Le Koweït a, certes, réagi démesurément aux bourdes libanaises dans le but de torpiller, à la demande des Etats-Unis, les efforts visant à convoquer un sommet arabe extraordinaire consacré à la crise irakienne. Mais le Liban est non moins coupable puisqu'il a accepté, avec son excès de zèle habituel, de faire le sale boulot sur les conseils de son allié syrien qui s'est bien gardé, lui, de monter aux premières lignes. Le stratagème de Washington a fonctionné à merveille: non seulement le sommet extraordinaire a été annulé, mais même la réunion ordinaire, qui devrait se tenir fin mars, n'est plus acquise. Et entre Beyrouth et le Koweït, la crise est résolue aussi vite qu'elle a éclaté.
Les intérêts immédiats du Liban lui dictent de ménager un émirat particulièrement généreux avec lui. Toutefois, ses intérêts à moyen et long termes consistent à éviter, coûte que coûte, une guerre destructrice contre l'Irak, dont les retombées politiques et économiques seront incalculables pour lui et pour toute la région. Une situation des plus délicates qui nécessite, pour s'en sortir, une diplomatie de bien plus gros calibre que la nôtre.

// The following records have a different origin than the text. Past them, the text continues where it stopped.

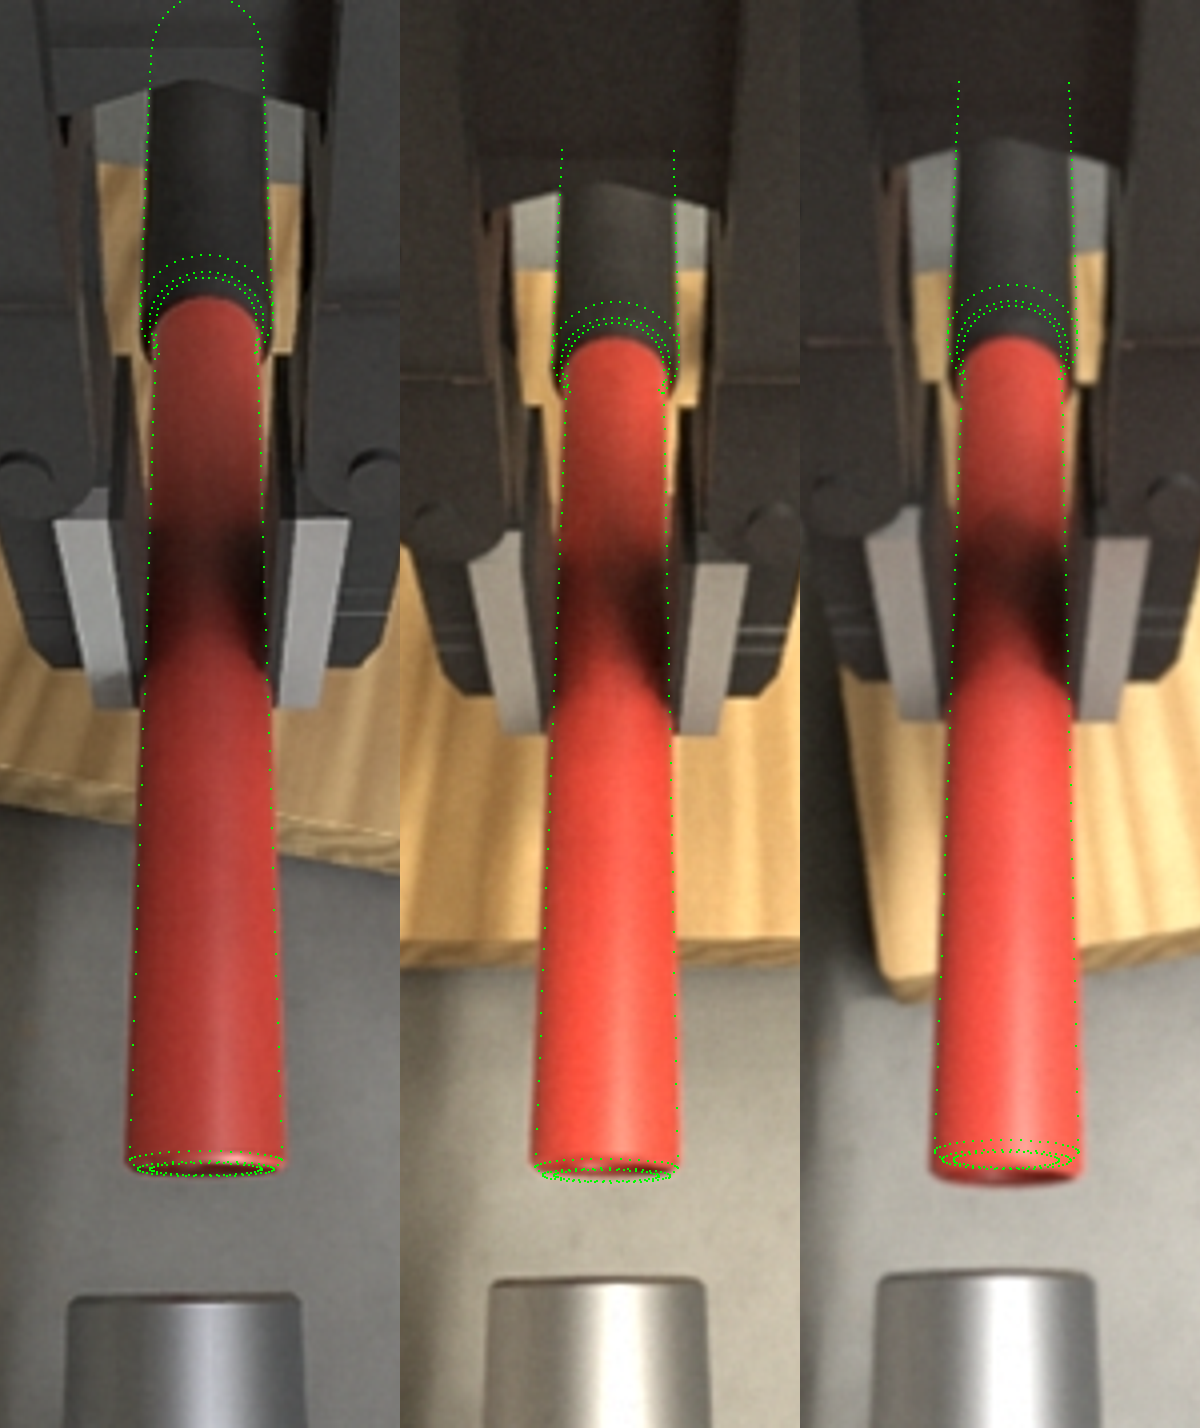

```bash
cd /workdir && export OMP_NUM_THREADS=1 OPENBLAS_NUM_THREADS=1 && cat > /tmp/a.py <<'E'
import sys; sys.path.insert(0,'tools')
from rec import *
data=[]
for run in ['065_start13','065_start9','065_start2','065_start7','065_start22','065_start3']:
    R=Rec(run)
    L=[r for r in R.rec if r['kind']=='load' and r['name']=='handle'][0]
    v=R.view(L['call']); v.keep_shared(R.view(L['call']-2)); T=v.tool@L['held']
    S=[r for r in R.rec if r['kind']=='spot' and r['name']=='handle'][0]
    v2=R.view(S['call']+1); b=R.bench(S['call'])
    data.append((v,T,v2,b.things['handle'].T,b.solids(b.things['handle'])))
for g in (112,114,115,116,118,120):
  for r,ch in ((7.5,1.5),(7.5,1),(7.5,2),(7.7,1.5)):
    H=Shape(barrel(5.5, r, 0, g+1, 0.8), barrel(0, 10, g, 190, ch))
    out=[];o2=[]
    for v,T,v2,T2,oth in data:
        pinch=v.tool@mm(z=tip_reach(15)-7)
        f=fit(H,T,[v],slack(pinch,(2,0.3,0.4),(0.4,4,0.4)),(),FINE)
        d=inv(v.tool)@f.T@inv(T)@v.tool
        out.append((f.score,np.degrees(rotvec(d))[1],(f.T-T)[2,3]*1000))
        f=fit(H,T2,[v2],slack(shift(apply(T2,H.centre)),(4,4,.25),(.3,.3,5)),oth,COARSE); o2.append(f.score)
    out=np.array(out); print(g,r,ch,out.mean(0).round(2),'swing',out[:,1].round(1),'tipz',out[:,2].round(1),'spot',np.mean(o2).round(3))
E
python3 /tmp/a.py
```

Ce sont en fait tous les pays arabes qui sont coupables de médiocres prestations à un moment crucial de leur histoire. Incapables d'empêcher un formidable bond en arrière, avec un probable retour en Irak d'un mandat colonial, les Etats arabes n'ont même plus la force d'adopter, verbalement, une position politique minimale s'opposant aux plans belliqueux américains. Principaux concernés et premières victimes potentielles d'un remodelage du Proche-Orient, ils affaiblissent le camp européen et international hostile à la logique de guerre américaine, au lieu de lui apporter ne serait-ce qu'un soutien moral. Privés de la moindre volonté, ils n'ont même plus honte de faire assumer à Bagdad la responsabilité de la crise actuelle en trouvant les justifications les plus incroyables aux visées hégémoniques des Etats-Unis.
Jamais une nation ne sera tombée aussi bas. En marge de l'histoire depuis déjà bien longtemps, les Arabes, tels qu'on les connaît aujourd'hui, n'auront sans doute pas de place dans le futur. La nakba de 1948 et la naksa de 1967 feront figure de petites plaisanteries devant le sombre avenir qui les attend.